Выбрать главу

Но фотография всколыхнула не только архаические страхи перед изображением, пронизывающие иконоборческую традицию, но и столь же архаические и иррациональные надежды – надежды на бессмертие. Они отражены в практике посмертного фотопортрета, распространенной в XIX веке, когда фотографический медиум воспринимался куда острее, чем сегодня. Но едва ли и наша жизнь полностью свободна от них. Мы находим их в «Camera lucida» Ролана Барта, в эпизоде, где автор после смерти матери перебирает ее фотографии в тщетной надежде снова встретиться с нею – до тех пор, пока не узнает свою мать в пятилетней девочке, снятой в Зимнем Саду23.
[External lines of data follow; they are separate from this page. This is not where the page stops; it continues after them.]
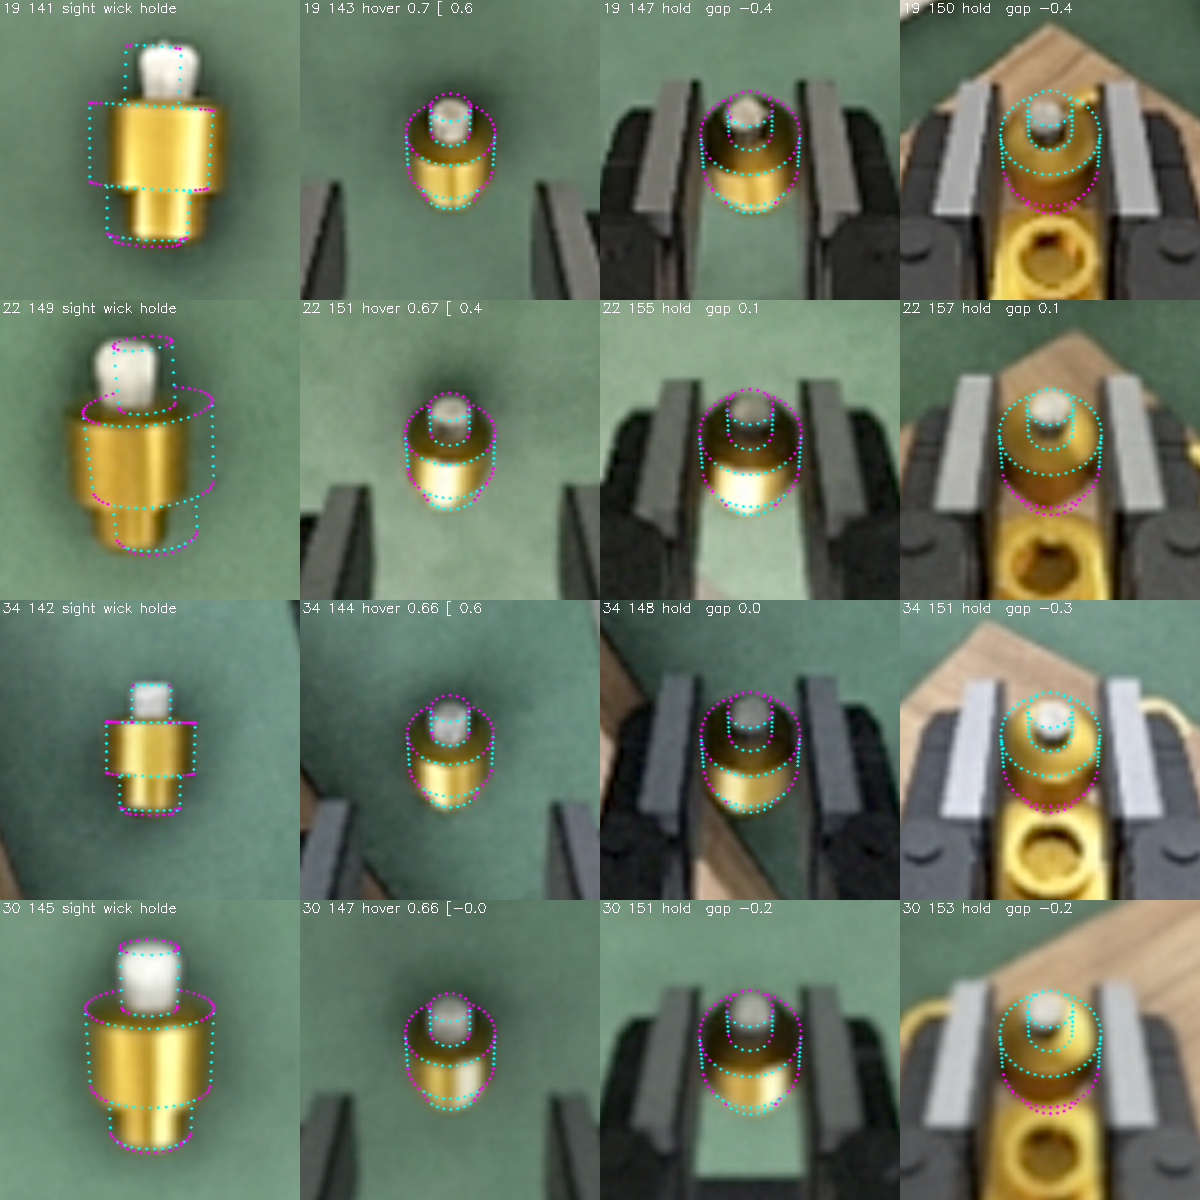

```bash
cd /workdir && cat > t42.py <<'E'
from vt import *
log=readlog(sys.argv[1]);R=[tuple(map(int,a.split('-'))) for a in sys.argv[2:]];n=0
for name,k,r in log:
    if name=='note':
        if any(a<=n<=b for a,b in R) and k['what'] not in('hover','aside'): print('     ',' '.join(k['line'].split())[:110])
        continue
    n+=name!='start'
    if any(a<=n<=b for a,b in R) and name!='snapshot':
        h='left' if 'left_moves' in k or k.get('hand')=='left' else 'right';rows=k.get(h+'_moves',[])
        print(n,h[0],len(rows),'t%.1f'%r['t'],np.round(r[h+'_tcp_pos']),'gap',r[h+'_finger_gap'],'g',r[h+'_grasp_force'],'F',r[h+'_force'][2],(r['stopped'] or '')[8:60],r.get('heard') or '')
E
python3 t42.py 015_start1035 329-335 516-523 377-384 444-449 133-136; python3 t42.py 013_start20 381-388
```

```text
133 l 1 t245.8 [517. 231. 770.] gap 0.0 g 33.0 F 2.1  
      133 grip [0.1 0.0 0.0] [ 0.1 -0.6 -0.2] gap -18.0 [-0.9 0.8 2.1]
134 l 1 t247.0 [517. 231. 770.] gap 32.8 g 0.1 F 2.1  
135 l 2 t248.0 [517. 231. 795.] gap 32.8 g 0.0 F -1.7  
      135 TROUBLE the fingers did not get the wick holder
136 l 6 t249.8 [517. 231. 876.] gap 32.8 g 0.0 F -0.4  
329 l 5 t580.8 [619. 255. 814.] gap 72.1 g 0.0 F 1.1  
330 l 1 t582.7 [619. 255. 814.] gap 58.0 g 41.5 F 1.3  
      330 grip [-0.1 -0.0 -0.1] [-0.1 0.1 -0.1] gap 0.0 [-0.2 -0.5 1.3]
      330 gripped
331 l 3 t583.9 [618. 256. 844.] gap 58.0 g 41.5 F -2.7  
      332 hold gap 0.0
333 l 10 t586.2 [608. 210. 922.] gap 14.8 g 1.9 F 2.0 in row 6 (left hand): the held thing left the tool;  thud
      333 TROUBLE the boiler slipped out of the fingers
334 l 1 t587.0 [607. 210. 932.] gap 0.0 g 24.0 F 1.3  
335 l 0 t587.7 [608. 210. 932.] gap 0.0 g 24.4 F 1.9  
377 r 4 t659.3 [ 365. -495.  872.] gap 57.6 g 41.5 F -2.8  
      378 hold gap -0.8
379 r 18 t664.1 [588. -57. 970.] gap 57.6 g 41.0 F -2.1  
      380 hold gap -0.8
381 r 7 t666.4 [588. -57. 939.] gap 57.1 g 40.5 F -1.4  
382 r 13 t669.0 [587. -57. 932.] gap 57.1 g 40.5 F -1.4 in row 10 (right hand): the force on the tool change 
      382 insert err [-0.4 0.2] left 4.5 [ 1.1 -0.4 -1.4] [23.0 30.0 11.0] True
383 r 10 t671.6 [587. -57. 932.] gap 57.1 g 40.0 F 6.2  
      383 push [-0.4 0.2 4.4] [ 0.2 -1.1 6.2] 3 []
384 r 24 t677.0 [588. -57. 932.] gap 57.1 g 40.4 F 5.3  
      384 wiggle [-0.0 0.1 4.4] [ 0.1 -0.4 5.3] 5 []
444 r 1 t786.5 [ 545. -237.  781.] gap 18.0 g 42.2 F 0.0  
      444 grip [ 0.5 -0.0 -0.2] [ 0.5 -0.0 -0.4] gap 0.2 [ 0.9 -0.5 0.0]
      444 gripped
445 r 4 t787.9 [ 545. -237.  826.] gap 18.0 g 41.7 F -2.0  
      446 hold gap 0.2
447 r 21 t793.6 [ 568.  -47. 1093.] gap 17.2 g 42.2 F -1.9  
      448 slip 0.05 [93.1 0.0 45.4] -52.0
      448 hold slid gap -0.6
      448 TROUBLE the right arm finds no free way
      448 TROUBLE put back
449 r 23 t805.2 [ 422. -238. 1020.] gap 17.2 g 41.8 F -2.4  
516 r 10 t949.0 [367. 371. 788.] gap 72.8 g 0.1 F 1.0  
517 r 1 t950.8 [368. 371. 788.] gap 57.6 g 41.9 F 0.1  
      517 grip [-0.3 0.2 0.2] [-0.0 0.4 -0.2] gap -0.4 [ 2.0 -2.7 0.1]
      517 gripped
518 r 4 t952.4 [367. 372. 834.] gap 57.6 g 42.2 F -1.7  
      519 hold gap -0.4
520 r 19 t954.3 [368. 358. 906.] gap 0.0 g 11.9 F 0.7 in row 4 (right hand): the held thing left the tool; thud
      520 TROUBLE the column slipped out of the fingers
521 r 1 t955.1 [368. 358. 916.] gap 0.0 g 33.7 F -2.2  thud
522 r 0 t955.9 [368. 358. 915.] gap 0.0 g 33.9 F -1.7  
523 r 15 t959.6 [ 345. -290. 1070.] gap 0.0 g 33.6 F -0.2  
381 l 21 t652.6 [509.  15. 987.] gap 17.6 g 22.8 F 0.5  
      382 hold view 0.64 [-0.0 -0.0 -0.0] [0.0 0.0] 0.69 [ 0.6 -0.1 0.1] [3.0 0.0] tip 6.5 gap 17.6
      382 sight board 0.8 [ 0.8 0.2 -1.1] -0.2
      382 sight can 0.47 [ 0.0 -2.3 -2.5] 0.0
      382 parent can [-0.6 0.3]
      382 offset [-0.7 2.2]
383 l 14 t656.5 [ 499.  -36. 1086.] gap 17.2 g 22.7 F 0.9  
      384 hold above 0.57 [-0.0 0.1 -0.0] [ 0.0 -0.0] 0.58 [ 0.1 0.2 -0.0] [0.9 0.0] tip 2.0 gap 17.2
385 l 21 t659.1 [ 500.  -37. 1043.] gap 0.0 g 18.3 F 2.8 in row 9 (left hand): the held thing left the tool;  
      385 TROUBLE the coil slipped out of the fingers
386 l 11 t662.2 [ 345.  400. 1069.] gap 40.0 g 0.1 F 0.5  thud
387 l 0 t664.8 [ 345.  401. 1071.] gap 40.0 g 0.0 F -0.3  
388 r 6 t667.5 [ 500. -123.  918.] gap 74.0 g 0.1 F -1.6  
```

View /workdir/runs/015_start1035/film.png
Указания на экономичность и функциональность фотографического медиума, к которым прибегают производственники, отчасти сбивают с толку: ведь они скрывают мифологический, мифотворческий потенциал фотографии. Но это вовсе не значит, что конструктивисты не воспользовались этим потенциалом. Функциональность, экономичность и массовость фотографии не только не противоречат, но скорее являются необходимыми атрибутами мифологии современной жизни, обеспечивающими ей эффективность. Самая радикальная и последовательная деэстетизация, десублимация и демифологизация неизбежно означают формирование новой эстетики и нового мифа. Фактография и мифография идут рука об руку.

Осуждение фотографии, примером которого служит текст Бодлера, само по себе является важным моментом эволюции модернизма. Иногда утверждается, что фотография открыла дорогу модернистской живописи, освободив ее от миметической функции. Действительно, «плоскостные» картины Эдуарда Мане, некоторые из которых являются, к тому же, «картинами о картинах», появляются вскоре после того как Бодлер констатирует широкое распространение техники, покусившейся на традиционные привилегии живописи. И все-таки правильнее будет утверждать, что фотография послужила лишь дополнительным аргументом в пользу антинатурализма, в пользу «чистой живописи», «чистой пластики» и т.д. Можно было бы сказать, что ранний модернизм проглядел фотографию – но это не так. Он видел ее, знал о ней, но она была ему не нужна, ему было с ней не по дороге. А эта дорога – магистраль модернистского искусства – вела в направлении все большей автономии выразительных средств, которая соответствовала автономии искусства как такового. Пока же искусство предавалось рефлексии относительно собственных условий, пределов и возможностей, совпадавших с условиями, пределами и возможностями традиционных художественных медиа, фотография открывала мир, в целом довольствуясь отведенной ей Бодлером «смиренной ролью служанки искусства и науки» (и, к слову сказать, искусство мало-помалу стало пользоваться ее услугами).

Отрицание фотографии выполняет функцию своего рода негативного самоопределения для многих художников конца XIX века. В одном из своих писем, рассказывая брату о работе над «Едоками картофеля», Ван Гог пишет: «Стараюсь, прежде всего, внести в картину жизнь»24. А в другом письме разъясняет: «Моя цель – научиться рисовать не руку, а жест, не математически правильную голову, а общую экспрессию. Например, уметь показать, как землекоп подымает голову, когда переводит дух или разговаривает. Короче говоря, показать жизнь»25. По мнению Ван Гога, современное искусство (а современным для него в это время были романтизм и реализм середины XIX века) отличается от классического тем, что изображает человека в действии – или, если быть точным, за работой. Передача действия оправдывает и даже требует искажения анатомических пропорций. И тут по контрасту Ван Гог вспоминает о фотографии, ибо «в момент, когда землекопа фотографируют, он, конечно, не копает»26. Фотография не способна отобразить динамику жизни и производственного, трудового процесса – для этого нужен язык живописи, отклоняющийся от внешнего правдоподобия ради внутренней правды. Таким образом, Ван Гог приходит к идее целенаправленной деформации фигуры ради передачи «жизни» – особо значимой и красноречивой манифестацией которой для Ван Гога пока что является крестьянский, ручной, неотчужденный труд.